Hello, my intended...
Well, it's been a bit, to be sure, but once again the Angel of Death... Most... EXALTED has trotted out from his lean-to on Wisdom Mountain to once again dole out my two cents to you unworthy. This pleases me.

Now to business... There seems to be much bub and hubbub about technology and advertising, so we'll examine that today. There is a device called a TiVo that is allowing folks to record their favorite shows onto an internal hard-drive with no fuss and no muss, and save you TONS on video-tapes, since you don't use them. Further, it will grab shows that it thinks you MIGHT like, based on the shows you tell it to get. Convenience? Nah, I usually decide what shows I might like by deciding to watch them myself, and if I do like them THEN comes the decision to tape them... But I digress. Whatever I would have spent on videotapes is certainly less that the $9.95 a month these guys ask for, and that's not including the $499 to get the machine... We're looking at it taking about eleven years to pay for itself, and I wouldn't even have the hardcopies of the episodes to show for it. No thanks.

Now, the thing is, the latest iterations of this device are capable of knowing what part of the broadcast is commercials, and what part program - even reportedly able to record your fave show commercial-free for when you get around to watching it... Kinda like having a friend of yours tape it for you, without any actual friends... Heh.

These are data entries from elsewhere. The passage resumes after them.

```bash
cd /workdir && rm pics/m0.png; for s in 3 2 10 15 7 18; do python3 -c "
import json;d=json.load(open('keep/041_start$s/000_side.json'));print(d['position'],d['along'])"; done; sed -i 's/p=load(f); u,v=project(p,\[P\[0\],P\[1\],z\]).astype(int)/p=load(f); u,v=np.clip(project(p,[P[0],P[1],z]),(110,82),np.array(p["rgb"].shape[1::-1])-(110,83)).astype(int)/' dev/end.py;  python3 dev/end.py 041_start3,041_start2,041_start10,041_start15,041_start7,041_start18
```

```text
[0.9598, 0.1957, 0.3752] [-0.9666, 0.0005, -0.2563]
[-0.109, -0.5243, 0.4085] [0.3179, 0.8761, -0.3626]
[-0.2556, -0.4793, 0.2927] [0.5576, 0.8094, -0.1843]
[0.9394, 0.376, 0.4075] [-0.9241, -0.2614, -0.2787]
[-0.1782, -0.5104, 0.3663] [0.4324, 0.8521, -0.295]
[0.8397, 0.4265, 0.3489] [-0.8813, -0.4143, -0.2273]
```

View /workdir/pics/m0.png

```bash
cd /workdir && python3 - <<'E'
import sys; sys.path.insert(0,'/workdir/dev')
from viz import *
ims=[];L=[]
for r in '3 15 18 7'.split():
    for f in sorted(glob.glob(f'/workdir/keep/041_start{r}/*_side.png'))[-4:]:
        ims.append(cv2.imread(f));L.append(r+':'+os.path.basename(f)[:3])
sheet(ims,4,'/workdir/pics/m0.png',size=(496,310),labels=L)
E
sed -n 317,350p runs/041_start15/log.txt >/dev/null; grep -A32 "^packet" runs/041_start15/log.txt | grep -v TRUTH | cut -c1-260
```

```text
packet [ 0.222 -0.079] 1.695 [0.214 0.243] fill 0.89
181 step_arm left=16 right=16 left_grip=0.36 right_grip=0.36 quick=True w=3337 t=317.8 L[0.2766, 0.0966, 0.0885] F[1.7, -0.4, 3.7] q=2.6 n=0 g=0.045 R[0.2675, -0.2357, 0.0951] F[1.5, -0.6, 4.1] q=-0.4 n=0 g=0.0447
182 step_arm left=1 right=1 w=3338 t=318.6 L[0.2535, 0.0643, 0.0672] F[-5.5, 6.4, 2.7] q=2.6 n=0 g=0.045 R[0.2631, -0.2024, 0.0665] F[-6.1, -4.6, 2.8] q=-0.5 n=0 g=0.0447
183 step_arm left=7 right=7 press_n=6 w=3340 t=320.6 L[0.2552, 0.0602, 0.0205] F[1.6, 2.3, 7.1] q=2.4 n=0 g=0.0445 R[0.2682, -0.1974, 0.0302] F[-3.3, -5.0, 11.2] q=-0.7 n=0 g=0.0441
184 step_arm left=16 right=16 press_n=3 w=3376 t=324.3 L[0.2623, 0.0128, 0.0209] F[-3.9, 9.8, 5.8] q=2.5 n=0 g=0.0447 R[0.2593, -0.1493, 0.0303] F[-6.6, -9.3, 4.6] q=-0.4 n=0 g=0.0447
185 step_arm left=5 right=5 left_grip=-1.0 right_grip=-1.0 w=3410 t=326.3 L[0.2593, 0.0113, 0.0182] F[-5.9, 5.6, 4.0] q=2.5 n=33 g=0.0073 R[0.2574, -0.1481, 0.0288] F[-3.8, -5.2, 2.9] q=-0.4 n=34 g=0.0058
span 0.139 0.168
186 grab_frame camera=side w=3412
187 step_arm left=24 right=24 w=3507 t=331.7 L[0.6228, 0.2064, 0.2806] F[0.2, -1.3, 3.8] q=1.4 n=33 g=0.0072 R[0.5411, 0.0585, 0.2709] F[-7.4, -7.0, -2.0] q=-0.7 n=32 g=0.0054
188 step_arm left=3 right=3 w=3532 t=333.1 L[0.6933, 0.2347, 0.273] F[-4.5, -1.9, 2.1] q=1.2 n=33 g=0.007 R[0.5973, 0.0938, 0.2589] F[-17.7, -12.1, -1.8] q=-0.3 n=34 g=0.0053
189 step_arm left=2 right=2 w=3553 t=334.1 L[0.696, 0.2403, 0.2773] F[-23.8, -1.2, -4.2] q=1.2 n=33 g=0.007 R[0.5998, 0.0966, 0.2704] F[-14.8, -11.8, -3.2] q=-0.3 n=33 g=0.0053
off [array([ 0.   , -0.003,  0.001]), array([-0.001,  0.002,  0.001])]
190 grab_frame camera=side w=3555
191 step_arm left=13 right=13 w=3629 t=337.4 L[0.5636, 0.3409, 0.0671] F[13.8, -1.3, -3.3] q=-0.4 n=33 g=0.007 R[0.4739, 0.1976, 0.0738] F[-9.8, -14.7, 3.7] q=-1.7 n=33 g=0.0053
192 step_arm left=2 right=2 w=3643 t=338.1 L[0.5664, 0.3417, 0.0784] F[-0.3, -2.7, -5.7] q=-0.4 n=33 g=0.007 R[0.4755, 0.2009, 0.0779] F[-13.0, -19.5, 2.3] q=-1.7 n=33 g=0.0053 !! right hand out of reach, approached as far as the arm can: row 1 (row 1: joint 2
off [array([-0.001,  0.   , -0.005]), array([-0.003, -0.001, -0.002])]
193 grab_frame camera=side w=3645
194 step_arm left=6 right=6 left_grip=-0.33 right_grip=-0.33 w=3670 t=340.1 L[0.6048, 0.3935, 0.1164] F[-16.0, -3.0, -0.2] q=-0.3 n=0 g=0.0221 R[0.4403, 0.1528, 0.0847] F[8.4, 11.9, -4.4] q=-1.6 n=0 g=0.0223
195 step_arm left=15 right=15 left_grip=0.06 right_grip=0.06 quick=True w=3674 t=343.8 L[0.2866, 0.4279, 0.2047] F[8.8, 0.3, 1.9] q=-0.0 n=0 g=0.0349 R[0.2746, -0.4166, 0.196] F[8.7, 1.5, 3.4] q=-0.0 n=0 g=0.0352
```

That’s what seems to bother the hell out of a lot of people, notably Michael Eisner and a pile of advertising agencies. The idea is that we’re supposed to sit there while the commercials run to justify the TV producers charging the sponsors out the wazoo for time during your favorite show to hawk their wares. Apparently, this is seen as having us, the little people, 'do our part' to keep our favorite shows on the air (and the stars of same paid well enough that they don't split for greener pastures), and anything that could upset this delicate exchange is seen by this lot as plain cheating. Riiiight, Michael fucking Eisner is gonna tell US what's ethical. It is to laugh.

Bluntly, this is NOT an issue. The show is still recieved by the household and it registers with the Neilson as such - which is the real justifier of these multi-million dollar thirty second spots, and if the guy at home doesn't want to sit through the commercials on what is essentially his own taped copy, that's his business. That Eisner and these others are trying to pull a pre-emptive strike on this technology for just possibly, SOMEDAY allowing these other multi-billion dollar companies to say, 'I dunno, that's a lot to ask for a thirty second spot some folks won't even see...' is such ridiculous bullshit that it's not even funny. Then again, we're talking about the guy that shut down ABC and Disney because he didn't think the cable companies were paying him enough tribute money.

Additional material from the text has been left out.